W rozmowie rzucił, iż brat mógłby znaleźć sobie ładniejszą.

— Powinieneś rysować takie jak Ola Nowak. Ona jest najładniejsza w klasie. Nie, w całej szkole! O niej powinny być wiersze. — I zacytował zapamiętaną linijkę z bratowego utworu.

Nie zdążył choćby zrozumieć, co się stało. Ocknął się na podłodze. Jego policzek płonął, jakby ktoś przyłożył mu rozżarzone żelazo.

— Co ci się stało? Znowu się biłeś? — Mama przy kolacji wpatrywała się w młodszego syna.

Wojtek prychnął z pogardą i spokojnie jadł dalej makaron z serem.

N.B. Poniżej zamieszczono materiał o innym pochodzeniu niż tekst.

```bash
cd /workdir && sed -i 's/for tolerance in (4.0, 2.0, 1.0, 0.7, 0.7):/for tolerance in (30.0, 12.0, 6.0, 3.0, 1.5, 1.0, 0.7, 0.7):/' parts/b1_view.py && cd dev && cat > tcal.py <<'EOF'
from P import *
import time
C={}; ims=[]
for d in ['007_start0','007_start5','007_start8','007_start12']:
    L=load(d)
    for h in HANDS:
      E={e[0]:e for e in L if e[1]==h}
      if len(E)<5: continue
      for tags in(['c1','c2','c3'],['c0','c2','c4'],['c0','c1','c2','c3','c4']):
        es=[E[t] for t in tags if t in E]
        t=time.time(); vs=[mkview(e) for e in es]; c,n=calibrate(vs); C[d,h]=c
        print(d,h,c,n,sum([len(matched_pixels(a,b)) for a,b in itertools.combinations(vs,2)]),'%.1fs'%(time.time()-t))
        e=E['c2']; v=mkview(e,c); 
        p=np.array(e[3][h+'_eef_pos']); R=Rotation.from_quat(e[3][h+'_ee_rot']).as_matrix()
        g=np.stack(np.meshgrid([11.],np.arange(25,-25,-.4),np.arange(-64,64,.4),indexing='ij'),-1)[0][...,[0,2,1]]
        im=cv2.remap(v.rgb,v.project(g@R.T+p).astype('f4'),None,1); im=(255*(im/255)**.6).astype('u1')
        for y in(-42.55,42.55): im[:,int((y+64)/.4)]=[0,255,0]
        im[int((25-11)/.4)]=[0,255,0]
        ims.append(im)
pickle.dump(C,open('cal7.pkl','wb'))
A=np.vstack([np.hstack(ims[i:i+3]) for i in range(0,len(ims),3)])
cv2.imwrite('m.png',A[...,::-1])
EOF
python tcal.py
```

— Poślizgnąłem się i uderzyłem twarzą w kałużę — wybełkotał Antek. Mówienie bolało.

Mama surowo spojrzała na starszego syna. Ten tylko wzruszył ramionami. Wyjęła z zamrażarki kawałek mrożonego mięsa, owinęła w ręcznik i podała Antkowi.

— Przyłóż do policzka.

Na piątym roku Wojtek oznajmił, iż zamierza się ożenić i w weekend przyprowadzi narzeczoną do domu.

— Cha, pan młody! — zaśmiał się Antek.

— Masz coś przeciwko? — Wojtek spojrzał na brata groźnie.
Antek zrozumiał, iż lepiej nie drwić, bo znowu może dostać w szczękę. Po tamtym ciosie długo dochodził do siebie.

— Nie, cieszę się tylko. Nie będziecie z nami mieszkać, prawda? Więc pokój będzie całkiem mój. Super! Wreszcie nie będę słyszał twojego chrapania. Mam nadzieję, iż nie zmienisz zdania.

Wojtek się rozluźnił i poklepał brata po ramieniu.

— Nie zmienię. Masz szczęście, braciszku.

Nadia okazała się miłą i urodziwą dziewczyną, o jasnych brązowych oczach, zadartym nosku i kręconych, ciemnoblond włosach. Czuć od niej było wiosnę.

Mocno trzymała Wojtka za rękę i śmiało odpowiadała na pytania rodziców. Widać było, iż jest w nim zakochana po uszy. Antek był zazdrosny. Dla niego Wojtek był najlepszym bratem. A ta Nadia…

Przy stole Antek ukradkiem przyglądał się dziewczynie. I coraz bardziej mu się podobała.

— Nie patrz tak na narzeczoną brata — upomniała go mama, gdy Wojtek wyszedł odprowadzić Nadie.

— Niech mnie. Znajdę sobie lepszą — odparł Antek z przekąsem.

Po ślubie Wojtek wprowadził się do Nadii i jej mamy. Do domu wpadał rzadko. Jakby od razu stał się dorosły. Po studiach dostał pracę w największej firmie budowlanej w mieście. Rok później urodził im się syn. W małym mieszkanku zrobiło się ciasno, więc Wojtek zaczął budować dom. Sam go projektował, sam stawiał. Pomagali mu przyjaciele i ojciec, który wsparł go finansowo.

Antek w tym czasie skończył szkołę i po raz pierwszy nie poszedł w ślady brata — poszedł na prawo. Wyraził się z lekceważeniem, iż budowa to zajęcie dla nieudaczników. Mądrzy ludzie powinni pracować głową, nie rękami.

Pewnego dnia mama wysłała Antka do brata z ubraniami dla rosnącego siostrzeńca. Nadia zaokrągliła się, stała się bardziej kobieca i piękna. Antek się zaczerwienił i mruknął coś, wręczając jej paczkę.

— Wejdź — zaśmiała się Nadia, wciągając go do przedpokoju. — Wojtek wyjechał w delegację, a w łazience zerwała mi się linka. Naprawisz? On wróci dopiero za trzy dni, a ja nie mam na czym suszyć bieliznyI w końcu, gdy mała Zosia przyszła na świat, a Antek spojrzał na Nadie trzymającą ich córeczkę, zrozumiał, iż czas leczy choćby najgłębsze rany i iż miłość zawsze znajdzie drogę, choćby przez gąszcz wątpliwości i bólu.